Monday, 22 September 2014

Weight of the word on your shoulders....?

This is an old blog....but I thought I'd throw it on here as I'm going to do an update on my situation soon....to assess how things have changed, and they have.


So today I’m going to talk about speech and why is doesn’t come so easily to some. When I say some, I mean me! I can’t be the only one who suffers from this either. It first started happening around the age of 10. I’d be walking to the chippy and be rehearsing what I had to order so I wouldn’t look like an idiot and stumble across my words in front of the whole queue of people. I’d even say it out loud before I got there, just to prove I could do it and raise my confidence before the moment of truth! Sounds pathetic really but it’s quite annoying.

I also speak very quickly because of it, almost like I just want to get the sentence out of the way as soon as possible! I actually dislike talking, unless it’s about something I really like talking about. It probably explains why come across as really dismissive aswell, that’s my excuse anyway. This by no way dismisses the possibility that I may still be a complete tosser.

Ever since those early days, I thought I would have beaten it by the time I was an adult. How could I ever get a job, a girlfriend, order food if I couldn’t rid myself of it?

There have been stages of my life where I thought I’d overcome it, like my early 20’s when I spent most of my waking life drunk. Drink always gave me the confidence to speak freely, far too freely. My ego became an issue as I grasped the idea of saying whatever the hell I wanted, it was awesome for me, probably not for people around me.

The only reason I bring it up now is that it’s back and probably as bad now as it’s ever been. Whenever it’s come up in conversation, people always say they’ve never noticed. This is either because of the concious and painstaking effort I’ve made to disguise it, or they have noticed and just found it too awkward to say anything about it. It’s a bit taboo really, which is crazy as talking about it makes it so much easier to deal with and beat.

I don’t generally stutter as I avoid “problem words” that I know I’ll struggle with. I’ll even de construct a sentence before I say it sometimes just to make sure I’ll be able to finish, or else I’ll just edit it to make sure I can! It’s just mad. So debilitating and what makes it so hard, as I’ve said before, it’s a bit taboo and quite embarrassing, not only for the stutterer but for the stutteree! Nobody knows quite how to deal with or respond to someone who has a stammer. Plus there’s always that underlying feeling that either, people will take the piss behind your back afterwards (likely), or even worse, to your face (rare but it has happened).

All this worry just adds to anxiety, which for me is the root of it all. It starts as a minor problem and before you know it’s a massive problem that can haunt and dominate peoples lives.

I was keen to watch The Kings Speech for obvious reasons, but was left a bit cold by the film due to the fact he never really conquers the affliction, just finds ways to dampen the effect in order to get the words out.

The most infuriating thing for me personally, is that I managed to speak as best man for my brother, in front of 70+ guests…and it actually went okay! Okay I’d had a couple of pints but even so. Also annoying is that whenever I talk about the issue I can speak completely fluently, pesky irony!

Anyway, I didn’t want people to feel sorry for me. Just hoping that a few people might read this who suffer silently aswell.

The more awareness that is brought upon this issue might make victims feel better and not so alone. Maybe more research can be done in order to find a cure, tablets that manage peoples anxiety levels so they can speak freely. I haven’t looked into hypnotherapy or anything as I couldn’t afford it anyway.

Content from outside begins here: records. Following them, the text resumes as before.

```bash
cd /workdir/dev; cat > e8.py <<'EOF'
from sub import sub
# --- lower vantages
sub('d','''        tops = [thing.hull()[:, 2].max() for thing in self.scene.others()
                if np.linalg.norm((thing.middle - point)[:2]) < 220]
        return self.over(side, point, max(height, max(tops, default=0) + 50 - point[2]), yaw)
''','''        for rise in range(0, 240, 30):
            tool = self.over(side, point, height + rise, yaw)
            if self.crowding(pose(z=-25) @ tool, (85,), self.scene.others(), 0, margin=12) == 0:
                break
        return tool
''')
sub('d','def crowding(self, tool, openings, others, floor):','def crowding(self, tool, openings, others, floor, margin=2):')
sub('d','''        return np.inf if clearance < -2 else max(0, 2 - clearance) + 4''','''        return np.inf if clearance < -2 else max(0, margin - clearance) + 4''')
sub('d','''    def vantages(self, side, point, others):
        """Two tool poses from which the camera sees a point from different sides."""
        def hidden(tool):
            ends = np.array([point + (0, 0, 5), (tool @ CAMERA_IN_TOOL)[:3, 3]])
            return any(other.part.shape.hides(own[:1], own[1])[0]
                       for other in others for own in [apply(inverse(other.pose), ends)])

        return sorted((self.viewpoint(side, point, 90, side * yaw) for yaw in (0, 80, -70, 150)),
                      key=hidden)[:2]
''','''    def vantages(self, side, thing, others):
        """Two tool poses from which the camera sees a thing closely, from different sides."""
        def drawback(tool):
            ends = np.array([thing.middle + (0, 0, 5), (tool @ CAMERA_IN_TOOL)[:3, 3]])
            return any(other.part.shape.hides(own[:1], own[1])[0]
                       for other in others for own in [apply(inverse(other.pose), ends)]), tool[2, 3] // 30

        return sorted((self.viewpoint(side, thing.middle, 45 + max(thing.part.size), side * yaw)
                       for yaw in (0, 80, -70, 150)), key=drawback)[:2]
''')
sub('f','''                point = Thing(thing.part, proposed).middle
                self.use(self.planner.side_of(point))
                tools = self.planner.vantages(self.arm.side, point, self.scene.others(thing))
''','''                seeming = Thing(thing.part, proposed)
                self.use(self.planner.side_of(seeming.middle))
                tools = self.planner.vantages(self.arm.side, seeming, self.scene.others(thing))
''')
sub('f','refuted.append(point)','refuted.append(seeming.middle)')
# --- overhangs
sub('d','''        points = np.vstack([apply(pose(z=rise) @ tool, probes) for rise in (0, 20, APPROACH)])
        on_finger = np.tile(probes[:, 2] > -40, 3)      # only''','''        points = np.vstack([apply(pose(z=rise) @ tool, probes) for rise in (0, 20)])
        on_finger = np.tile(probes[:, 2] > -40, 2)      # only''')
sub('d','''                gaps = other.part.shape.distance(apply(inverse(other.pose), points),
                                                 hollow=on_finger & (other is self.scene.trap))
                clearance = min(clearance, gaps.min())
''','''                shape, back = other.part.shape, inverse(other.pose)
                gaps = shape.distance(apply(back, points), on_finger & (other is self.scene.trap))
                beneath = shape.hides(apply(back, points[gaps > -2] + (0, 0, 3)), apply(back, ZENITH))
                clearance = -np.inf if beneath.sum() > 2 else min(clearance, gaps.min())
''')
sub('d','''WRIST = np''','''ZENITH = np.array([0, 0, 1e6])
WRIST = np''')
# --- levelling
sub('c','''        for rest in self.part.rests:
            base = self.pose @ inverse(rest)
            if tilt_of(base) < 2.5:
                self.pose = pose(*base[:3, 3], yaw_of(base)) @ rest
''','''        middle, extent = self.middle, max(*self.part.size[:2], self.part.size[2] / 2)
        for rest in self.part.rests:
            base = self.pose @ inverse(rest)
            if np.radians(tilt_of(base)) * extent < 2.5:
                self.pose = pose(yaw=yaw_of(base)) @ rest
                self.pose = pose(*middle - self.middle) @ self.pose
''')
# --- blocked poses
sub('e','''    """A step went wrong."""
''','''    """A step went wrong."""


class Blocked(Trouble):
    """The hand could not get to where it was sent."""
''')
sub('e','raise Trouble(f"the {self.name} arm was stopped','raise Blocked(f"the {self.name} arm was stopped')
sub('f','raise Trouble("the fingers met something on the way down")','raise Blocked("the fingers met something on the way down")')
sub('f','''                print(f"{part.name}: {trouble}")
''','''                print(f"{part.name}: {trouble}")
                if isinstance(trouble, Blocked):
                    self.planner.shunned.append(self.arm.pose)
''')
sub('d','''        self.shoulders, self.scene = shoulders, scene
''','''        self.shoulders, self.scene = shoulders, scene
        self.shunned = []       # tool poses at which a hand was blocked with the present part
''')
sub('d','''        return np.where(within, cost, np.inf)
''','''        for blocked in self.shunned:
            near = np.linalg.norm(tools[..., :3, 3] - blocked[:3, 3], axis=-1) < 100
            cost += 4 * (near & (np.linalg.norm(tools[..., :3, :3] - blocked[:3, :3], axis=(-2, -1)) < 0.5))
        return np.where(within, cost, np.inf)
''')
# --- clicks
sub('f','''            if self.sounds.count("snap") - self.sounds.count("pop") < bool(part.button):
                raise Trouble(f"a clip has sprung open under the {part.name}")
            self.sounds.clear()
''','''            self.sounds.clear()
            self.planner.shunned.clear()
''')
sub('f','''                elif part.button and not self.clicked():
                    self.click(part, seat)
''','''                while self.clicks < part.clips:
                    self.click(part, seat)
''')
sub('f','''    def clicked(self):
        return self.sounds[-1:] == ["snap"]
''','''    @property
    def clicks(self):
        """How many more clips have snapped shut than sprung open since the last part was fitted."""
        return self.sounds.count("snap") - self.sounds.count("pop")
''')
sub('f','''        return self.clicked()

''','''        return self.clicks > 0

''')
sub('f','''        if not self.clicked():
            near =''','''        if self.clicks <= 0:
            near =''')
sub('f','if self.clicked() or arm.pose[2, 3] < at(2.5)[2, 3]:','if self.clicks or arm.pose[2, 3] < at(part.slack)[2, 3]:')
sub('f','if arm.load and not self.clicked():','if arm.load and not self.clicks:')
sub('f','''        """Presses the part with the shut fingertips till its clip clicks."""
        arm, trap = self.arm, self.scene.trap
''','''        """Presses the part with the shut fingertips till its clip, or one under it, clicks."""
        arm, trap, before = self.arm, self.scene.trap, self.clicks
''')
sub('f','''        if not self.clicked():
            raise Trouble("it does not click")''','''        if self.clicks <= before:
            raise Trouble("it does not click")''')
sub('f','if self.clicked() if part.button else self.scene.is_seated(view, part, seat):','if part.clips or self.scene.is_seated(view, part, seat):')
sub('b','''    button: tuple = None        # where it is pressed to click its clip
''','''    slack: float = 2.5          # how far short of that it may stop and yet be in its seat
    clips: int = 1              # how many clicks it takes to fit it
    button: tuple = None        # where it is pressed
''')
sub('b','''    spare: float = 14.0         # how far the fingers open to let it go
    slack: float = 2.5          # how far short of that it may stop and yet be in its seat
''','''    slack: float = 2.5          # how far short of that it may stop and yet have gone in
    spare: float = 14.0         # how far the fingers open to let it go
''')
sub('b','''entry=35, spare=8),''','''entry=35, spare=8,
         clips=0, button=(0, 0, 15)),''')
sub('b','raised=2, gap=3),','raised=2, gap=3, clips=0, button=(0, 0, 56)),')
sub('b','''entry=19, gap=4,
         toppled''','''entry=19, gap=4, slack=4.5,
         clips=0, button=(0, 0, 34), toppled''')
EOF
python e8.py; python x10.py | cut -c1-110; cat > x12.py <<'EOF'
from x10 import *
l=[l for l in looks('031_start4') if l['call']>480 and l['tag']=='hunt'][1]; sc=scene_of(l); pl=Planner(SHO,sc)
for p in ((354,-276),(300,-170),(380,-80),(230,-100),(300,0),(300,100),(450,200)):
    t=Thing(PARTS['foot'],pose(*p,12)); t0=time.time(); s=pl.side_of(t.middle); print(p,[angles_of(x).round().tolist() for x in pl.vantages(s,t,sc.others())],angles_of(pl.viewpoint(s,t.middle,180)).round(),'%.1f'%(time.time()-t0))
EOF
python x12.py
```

If anyone else is affected by this too, feel free to contact me. Would like to hear about how people have dealt with it, struggled with it, beaten it?

Noel Gallagher has confessed to once having a stutter, I guess that expressing his words though his songs helped massively, I’ve always thought that Cast No Shadow was about this subject actually, but then we all take from music what we think it says to us, it’s all subjective and down to interpretation.

I never did find that Penguin advert amusing either.